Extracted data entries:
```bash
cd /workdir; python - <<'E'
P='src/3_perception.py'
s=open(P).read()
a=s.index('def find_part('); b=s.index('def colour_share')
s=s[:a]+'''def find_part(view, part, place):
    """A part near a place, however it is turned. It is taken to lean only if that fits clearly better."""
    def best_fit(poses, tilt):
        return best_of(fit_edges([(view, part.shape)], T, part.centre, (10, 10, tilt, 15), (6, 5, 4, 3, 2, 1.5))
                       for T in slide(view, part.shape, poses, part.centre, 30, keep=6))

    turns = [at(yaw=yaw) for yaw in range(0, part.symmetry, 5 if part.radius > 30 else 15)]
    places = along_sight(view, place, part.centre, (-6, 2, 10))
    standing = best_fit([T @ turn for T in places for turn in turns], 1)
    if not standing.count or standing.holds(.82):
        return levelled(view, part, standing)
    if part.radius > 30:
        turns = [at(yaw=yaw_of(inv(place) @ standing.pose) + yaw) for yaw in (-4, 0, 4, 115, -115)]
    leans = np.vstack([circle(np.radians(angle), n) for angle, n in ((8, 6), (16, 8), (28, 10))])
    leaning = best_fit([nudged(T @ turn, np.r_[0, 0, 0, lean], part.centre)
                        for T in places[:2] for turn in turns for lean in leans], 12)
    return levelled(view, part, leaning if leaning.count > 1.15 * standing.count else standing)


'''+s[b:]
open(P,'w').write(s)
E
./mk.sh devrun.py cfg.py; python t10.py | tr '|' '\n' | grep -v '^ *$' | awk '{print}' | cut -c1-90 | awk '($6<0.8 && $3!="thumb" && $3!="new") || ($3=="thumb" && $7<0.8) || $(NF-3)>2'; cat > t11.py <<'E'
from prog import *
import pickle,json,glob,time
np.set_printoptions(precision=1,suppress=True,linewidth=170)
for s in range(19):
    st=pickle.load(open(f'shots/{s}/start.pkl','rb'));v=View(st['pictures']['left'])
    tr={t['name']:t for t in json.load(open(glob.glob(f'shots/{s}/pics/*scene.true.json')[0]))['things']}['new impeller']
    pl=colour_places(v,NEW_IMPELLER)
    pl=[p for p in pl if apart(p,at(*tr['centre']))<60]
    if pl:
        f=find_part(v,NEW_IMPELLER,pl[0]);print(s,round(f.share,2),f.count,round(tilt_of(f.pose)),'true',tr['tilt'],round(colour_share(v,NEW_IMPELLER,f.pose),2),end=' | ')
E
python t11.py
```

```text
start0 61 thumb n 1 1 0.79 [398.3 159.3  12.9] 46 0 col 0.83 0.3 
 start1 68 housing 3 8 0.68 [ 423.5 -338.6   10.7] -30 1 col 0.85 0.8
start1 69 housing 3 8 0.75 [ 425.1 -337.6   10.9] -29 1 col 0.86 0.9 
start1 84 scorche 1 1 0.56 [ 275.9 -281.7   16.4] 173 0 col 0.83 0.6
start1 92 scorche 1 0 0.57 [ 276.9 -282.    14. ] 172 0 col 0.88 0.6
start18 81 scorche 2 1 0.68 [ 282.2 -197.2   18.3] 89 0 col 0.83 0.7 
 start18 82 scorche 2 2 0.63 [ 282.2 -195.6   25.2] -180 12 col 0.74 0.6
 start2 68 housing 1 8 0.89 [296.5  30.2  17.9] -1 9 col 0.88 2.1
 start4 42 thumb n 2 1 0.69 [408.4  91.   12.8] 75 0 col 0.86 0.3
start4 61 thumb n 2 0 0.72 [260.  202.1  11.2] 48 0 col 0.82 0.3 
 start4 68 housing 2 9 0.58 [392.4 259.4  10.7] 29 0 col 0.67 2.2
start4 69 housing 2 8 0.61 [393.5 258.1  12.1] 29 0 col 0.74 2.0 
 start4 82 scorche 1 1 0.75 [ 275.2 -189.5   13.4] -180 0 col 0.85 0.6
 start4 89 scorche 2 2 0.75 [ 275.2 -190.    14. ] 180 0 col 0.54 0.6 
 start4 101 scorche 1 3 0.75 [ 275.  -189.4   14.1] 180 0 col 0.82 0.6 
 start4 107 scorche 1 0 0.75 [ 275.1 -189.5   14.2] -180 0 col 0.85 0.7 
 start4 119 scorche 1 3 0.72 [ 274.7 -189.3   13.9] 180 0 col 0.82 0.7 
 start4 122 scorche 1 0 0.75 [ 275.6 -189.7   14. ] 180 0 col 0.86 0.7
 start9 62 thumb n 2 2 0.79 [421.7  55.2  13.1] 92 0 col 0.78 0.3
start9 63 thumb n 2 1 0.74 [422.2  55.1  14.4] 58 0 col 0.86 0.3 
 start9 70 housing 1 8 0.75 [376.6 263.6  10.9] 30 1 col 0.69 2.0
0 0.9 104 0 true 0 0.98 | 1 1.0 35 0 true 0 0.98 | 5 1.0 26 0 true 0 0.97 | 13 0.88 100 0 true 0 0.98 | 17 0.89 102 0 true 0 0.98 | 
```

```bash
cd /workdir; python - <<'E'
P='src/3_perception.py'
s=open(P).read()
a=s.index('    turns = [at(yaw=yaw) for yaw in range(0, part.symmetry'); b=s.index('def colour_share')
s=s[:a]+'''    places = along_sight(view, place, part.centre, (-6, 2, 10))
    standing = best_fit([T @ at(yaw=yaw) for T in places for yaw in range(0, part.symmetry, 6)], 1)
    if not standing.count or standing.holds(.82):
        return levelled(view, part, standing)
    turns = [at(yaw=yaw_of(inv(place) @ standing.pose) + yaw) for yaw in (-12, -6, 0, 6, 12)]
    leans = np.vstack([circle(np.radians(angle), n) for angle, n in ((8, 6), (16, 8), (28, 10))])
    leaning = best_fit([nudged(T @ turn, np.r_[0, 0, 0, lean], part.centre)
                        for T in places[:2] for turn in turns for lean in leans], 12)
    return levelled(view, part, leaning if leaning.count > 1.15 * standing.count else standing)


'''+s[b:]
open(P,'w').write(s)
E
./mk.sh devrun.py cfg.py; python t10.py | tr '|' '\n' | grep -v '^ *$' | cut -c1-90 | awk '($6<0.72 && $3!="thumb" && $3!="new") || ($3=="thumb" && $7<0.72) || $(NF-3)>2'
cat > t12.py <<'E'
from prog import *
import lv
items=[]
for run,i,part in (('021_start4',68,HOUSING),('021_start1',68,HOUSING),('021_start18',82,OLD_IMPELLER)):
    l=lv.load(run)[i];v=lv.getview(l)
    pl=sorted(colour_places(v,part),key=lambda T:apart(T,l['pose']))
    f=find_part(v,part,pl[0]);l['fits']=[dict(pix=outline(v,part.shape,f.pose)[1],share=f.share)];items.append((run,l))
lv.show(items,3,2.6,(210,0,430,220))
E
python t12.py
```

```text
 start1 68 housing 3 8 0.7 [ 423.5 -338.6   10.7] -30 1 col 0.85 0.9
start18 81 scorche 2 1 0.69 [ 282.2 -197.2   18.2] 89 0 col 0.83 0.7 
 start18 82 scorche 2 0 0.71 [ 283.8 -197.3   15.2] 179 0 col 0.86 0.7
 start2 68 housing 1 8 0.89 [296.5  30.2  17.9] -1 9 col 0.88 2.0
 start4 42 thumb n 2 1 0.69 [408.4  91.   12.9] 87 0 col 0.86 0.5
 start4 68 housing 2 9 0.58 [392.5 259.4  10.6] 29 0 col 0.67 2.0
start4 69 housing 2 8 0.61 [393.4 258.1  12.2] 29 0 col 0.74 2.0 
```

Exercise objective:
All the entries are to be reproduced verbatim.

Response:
```bash
cd /workdir; python - <<'E'
P='src/3_perception.py'
s=open(P).read()
a=s.index('def find_part('); b=s.index('def colour_share')
s=s[:a]+'''def find_part(view, part, place):
    """A part near a place, however it is turned. It is taken to lean only if that fits clearly better."""
    def best_fit(poses, tilt):
        return best_of(fit_edges([(view, part.shape)], T, part.centre, (10, 10, tilt, 15), (6, 5, 4, 3, 2, 1.5))
                       for T in slide(view, part.shape, poses, part.centre, 30, keep=6))

    turns = [at(yaw=yaw) for yaw in range(0, part.symmetry, 5 if part.radius > 30 else 15)]
    places = along_sight(view, place, part.centre, (-6, 2, 10))
    standing = best_fit([T @ turn for T in places for turn in turns], 1)
    if not standing.count or standing.holds(.82):
        return levelled(view, part, standing)
    if part.radius > 30:
        turns = [at(yaw=yaw_of(inv(place) @ standing.pose) + yaw) for yaw in (-4, 0, 4, 115, -115)]
    leans = np.vstack([circle(np.radians(angle), n) for angle, n in ((8, 6), (16, 8), (28, 10))])
    leaning = best_fit([nudged(T @ turn, np.r_[0, 0, 0, lean], part.centre)
                        for T in places[:2] for turn in turns for lean in leans], 12)
    return levelled(view, part, leaning if leaning.count > 1.15 * standing.count else standing)


'''+s[b:]
open(P,'w').write(s)
E
./mk.sh devrun.py cfg.py; python t10.py | tr '|' '\n' | grep -v '^ *$' | awk '{print}' | cut -c1-90 | awk '($6<0.8 && $3!="thumb" && $3!="new") || ($3=="thumb" && $7<0.8) || $(NF-3)>2'; cat > t11.py <<'E'
from prog import *
import pickle,json,glob,time
np.set_printoptions(precision=1,suppress=True,linewidth=170)
for s in range(19):
    st=pickle.load(open(f'shots/{s}/start.pkl','rb'));v=View(st['pictures']['left'])
    tr={t['name']:t for t in json.load(open(glob.glob(f'shots/{s}/pics/*scene.true.json')[0]))['things']}['new impeller']
    pl=colour_places(v,NEW_IMPELLER)
    pl=[p for p in pl if apart(p,at(*tr['centre']))<60]
    if pl:
        f=find_part(v,NEW_IMPELLER,pl[0]);print(s,round(f.share,2),f.count,round(tilt_of(f.pose)),'true',tr['tilt'],round(colour_share(v,NEW_IMPELLER,f.pose),2),end=' | ')
E
python t11.py
```

```text
start0 61 thumb n 1 1 0.79 [398.3 159.3  12.9] 46 0 col 0.83 0.3 
 start1 68 housing 3 8 0.68 [ 423.5 -338.6   10.7] -30 1 col 0.85 0.8
start1 69 housing 3 8 0.75 [ 425.1 -337.6   10.9] -29 1 col 0.86 0.9 
start1 84 scorche 1 1 0.56 [ 275.9 -281.7   16.4] 173 0 col 0.83 0.6
start1 92 scorche 1 0 0.57 [ 276.9 -282.    14. ] 172 0 col 0.88 0.6
start18 81 scorche 2 1 0.68 [ 282.2 -197.2   18.3] 89 0 col 0.83 0.7 
 start18 82 scorche 2 2 0.63 [ 282.2 -195.6   25.2] -180 12 col 0.74 0.6
 start2 68 housing 1 8 0.89 [296.5  30.2  17.9] -1 9 col 0.88 2.1
 start4 42 thumb n 2 1 0.69 [408.4  91.   12.8] 75 0 col 0.86 0.3
start4 61 thumb n 2 0 0.72 [260.  202.1  11.2] 48 0 col 0.82 0.3 
 start4 68 housing 2 9 0.58 [392.4 259.4  10.7] 29 0 col 0.67 2.2
start4 69 housing 2 8 0.61 [393.5 258.1  12.1] 29 0 col 0.74 2.0 
 start4 82 scorche 1 1 0.75 [ 275.2 -189.5   13.4] -180 0 col 0.85 0.6
 start4 89 scorche 2 2 0.75 [ 275.2 -190.    14. ] 180 0 col 0.54 0.6 
 start4 101 scorche 1 3 0.75 [ 275.  -189.4   14.1] 180 0 col 0.82 0.6 
 start4 107 scorche 1 0 0.75 [ 275.1 -189.5   14.2] -180 0 col 0.85 0.7 
 start4 119 scorche 1 3 0.72 [ 274.7 -189.3   13.9] 180 0 col 0.82 0.7 
 start4 122 scorche 1 0 0.75 [ 275.6 -189.7   14. ] 180 0 col 0.86 0.7
 start9 62 thumb n 2 2 0.79 [421.7  55.2  13.1] 92 0 col 0.78 0.3
start9 63 thumb n 2 1 0.74 [422.2  55.1  14.4] 58 0 col 0.86 0.3 
 start9 70 housing 1 8 0.75 [376.6 263.6  10.9] 30 1 col 0.69 2.0
0 0.9 104 0 true 0 0.98 | 1 1.0 35 0 true 0 0.98 | 5 1.0 26 0 true 0 0.97 | 13 0.88 100 0 true 0 0.98 | 17 0.89 102 0 true 0 0.98 | 
```

```bash
cd /workdir; python - <<'E'
P='src/3_perception.py'
s=open(P).read()
a=s.index('    turns = [at(yaw=yaw) for yaw in range(0, part.symmetry'); b=s.index('def colour_share')
s=s[:a]+'''    places = along_sight(view, place, part.centre, (-6, 2, 10))
    standing = best_fit([T @ at(yaw=yaw) for T in places for yaw in range(0, part.symmetry, 6)], 1)
    if not standing.count or standing.holds(.82):
        return levelled(view, part, standing)
    turns = [at(yaw=yaw_of(inv(place) @ standing.pose) + yaw) for yaw in (-12, -6, 0, 6, 12)]
    leans = np.vstack([circle(np.radians(angle), n) for angle, n in ((8, 6), (16, 8), (28, 10))])
    leaning = best_fit([nudged(T @ turn, np.r_[0, 0, 0, lean], part.centre)
                        for T in places[:2] for turn in turns for lean in leans], 12)
    return levelled(view, part, leaning if leaning.count > 1.15 * standing.count else standing)


'''+s[b:]
open(P,'w').write(s)
E
./mk.sh devrun.py cfg.py; python t10.py | tr '|' '\n' | grep -v '^ *$' | cut -c1-90 | awk '($6<0.72 && $3!="thumb" && $3!="new") || ($3=="thumb" && $7<0.72) || $(NF-3)>2'
cat > t12.py <<'E'
from prog import *
import lv
items=[]
for run,i,part in (('021_start4',68,HOUSING),('021_start1',68,HOUSING),('021_start18',82,OLD_IMPELLER)):
    l=lv.load(run)[i];v=lv.getview(l)
    pl=sorted(colour_places(v,part),key=lambda T:apart(T,l['pose']))
    f=find_part(v,part,pl[0]);l['fits']=[dict(pix=outline(v,part.shape,f.pose)[1],share=f.share)];items.append((run,l))
lv.show(items,3,2.6,(210,0,430,220))
E
python t12.py
```

```text
 start1 68 housing 3 8 0.7 [ 423.5 -338.6   10.7] -30 1 col 0.85 0.9
start18 81 scorche 2 1 0.69 [ 282.2 -197.2   18.2] 89 0 col 0.83 0.7 
 start18 82 scorche 2 0 0.71 [ 283.8 -197.3   15.2] 179 0 col 0.86 0.7
 start2 68 housing 1 8 0.89 [296.5  30.2  17.9] -1 9 col 0.88 2.0
 start4 42 thumb n 2 1 0.69 [408.4  91.   12.9] 87 0 col 0.86 0.5
 start4 68 housing 2 9 0.58 [392.5 259.4  10.6] 29 0 col 0.67 2.0
start4 69 housing 2 8 0.61 [393.4 258.1  12.2] 29 0 col 0.74 2.0 
```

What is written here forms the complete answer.